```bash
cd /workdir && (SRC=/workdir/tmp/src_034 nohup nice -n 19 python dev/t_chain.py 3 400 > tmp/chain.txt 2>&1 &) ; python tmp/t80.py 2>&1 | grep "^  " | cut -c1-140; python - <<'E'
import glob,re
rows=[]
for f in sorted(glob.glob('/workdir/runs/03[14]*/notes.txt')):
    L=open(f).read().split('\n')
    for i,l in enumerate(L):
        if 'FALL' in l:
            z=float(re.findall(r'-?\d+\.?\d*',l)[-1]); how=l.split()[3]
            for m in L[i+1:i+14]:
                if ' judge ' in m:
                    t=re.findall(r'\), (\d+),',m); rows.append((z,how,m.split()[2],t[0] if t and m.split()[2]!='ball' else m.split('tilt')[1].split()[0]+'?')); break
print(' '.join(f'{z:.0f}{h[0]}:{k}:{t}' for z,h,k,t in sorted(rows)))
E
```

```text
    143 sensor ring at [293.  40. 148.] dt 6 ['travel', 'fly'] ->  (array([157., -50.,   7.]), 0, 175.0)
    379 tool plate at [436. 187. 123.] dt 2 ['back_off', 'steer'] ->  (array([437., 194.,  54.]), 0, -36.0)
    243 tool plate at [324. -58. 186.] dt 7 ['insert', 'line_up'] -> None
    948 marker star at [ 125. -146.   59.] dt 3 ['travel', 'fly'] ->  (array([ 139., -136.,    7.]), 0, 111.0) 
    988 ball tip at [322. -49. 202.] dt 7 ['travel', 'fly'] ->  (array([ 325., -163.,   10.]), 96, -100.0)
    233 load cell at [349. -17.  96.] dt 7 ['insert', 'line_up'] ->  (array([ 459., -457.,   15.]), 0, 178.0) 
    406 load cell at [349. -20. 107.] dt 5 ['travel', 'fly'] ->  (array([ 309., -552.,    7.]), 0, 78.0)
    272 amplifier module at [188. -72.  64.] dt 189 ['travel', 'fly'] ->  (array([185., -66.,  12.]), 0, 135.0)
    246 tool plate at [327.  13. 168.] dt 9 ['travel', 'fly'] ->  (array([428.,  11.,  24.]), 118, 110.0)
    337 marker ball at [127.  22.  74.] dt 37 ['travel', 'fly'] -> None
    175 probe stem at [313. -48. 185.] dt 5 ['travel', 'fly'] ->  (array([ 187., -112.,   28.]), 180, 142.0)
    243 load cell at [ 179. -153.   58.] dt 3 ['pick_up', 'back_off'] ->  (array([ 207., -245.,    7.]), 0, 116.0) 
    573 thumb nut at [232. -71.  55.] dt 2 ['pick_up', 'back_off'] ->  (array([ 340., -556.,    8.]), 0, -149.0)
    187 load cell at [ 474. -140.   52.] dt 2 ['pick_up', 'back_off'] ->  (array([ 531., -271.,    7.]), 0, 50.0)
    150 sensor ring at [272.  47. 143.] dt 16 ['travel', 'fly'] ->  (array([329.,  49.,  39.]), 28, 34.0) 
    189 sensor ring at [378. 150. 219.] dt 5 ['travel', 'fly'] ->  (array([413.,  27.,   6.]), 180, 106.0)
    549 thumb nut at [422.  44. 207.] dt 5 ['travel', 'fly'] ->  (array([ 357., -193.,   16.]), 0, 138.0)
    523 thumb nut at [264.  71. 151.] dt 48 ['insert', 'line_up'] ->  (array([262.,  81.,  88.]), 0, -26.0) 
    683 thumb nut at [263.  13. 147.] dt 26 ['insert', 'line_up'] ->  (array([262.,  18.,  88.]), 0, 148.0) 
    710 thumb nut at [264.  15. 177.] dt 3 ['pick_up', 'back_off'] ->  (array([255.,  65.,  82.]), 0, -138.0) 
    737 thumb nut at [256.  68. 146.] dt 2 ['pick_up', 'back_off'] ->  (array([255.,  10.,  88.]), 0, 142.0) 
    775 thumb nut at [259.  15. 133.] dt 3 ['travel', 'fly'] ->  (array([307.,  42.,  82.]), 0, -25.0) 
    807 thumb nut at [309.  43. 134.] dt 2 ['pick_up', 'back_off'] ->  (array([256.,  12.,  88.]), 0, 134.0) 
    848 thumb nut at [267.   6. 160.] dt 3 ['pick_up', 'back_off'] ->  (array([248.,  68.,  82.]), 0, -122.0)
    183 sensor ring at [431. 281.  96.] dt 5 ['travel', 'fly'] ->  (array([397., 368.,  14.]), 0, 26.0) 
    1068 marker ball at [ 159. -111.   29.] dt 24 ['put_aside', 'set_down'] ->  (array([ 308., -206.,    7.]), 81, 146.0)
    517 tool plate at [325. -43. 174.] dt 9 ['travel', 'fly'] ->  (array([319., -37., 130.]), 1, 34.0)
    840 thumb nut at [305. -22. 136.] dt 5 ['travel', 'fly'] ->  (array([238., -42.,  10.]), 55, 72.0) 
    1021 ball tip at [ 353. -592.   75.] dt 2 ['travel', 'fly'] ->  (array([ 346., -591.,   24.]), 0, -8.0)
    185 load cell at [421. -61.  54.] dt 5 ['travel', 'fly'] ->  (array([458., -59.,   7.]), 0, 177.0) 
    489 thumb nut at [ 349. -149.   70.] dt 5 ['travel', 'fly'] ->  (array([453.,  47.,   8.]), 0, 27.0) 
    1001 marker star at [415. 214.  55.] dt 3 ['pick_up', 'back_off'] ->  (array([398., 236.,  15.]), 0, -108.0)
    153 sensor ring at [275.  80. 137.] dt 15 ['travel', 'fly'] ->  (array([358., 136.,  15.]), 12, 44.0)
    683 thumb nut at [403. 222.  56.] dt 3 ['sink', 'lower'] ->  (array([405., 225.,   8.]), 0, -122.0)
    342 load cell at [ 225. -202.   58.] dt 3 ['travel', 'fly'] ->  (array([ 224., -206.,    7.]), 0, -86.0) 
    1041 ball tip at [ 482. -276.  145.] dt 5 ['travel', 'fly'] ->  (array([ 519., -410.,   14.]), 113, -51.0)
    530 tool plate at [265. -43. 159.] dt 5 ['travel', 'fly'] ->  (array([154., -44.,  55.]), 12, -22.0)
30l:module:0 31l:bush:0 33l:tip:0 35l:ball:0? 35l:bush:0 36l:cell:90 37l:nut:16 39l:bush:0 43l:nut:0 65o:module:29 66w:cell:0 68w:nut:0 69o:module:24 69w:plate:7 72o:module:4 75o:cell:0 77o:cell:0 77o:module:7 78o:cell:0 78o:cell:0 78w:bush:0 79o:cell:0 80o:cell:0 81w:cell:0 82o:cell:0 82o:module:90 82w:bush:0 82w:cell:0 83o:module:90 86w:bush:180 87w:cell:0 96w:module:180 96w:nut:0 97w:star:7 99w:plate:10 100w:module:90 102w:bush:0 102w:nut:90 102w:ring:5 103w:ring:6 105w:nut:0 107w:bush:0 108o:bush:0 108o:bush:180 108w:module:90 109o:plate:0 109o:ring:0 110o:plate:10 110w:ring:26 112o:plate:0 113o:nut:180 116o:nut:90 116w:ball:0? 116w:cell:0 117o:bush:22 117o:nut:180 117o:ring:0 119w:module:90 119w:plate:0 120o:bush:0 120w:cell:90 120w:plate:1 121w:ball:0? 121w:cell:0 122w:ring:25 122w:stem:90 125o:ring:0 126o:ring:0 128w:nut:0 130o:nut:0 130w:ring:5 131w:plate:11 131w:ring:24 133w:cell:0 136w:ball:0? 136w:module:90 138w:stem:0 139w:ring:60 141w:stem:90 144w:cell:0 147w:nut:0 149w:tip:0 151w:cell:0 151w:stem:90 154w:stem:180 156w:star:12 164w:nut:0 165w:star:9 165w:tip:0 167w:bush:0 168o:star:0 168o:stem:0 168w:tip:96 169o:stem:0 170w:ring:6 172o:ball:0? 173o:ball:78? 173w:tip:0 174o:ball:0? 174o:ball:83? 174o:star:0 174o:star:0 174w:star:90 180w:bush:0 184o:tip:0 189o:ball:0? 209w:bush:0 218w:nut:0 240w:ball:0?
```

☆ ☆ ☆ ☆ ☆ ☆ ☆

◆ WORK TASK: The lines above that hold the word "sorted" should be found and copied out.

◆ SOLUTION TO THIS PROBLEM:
for f in sorted(glob.glob('/workdir/runs/03[14]*/notes.txt')):
print(' '.join(f'{z:.0f}{h[0]}:{k}:{t}' for z,h,k,t in sorted(rows)))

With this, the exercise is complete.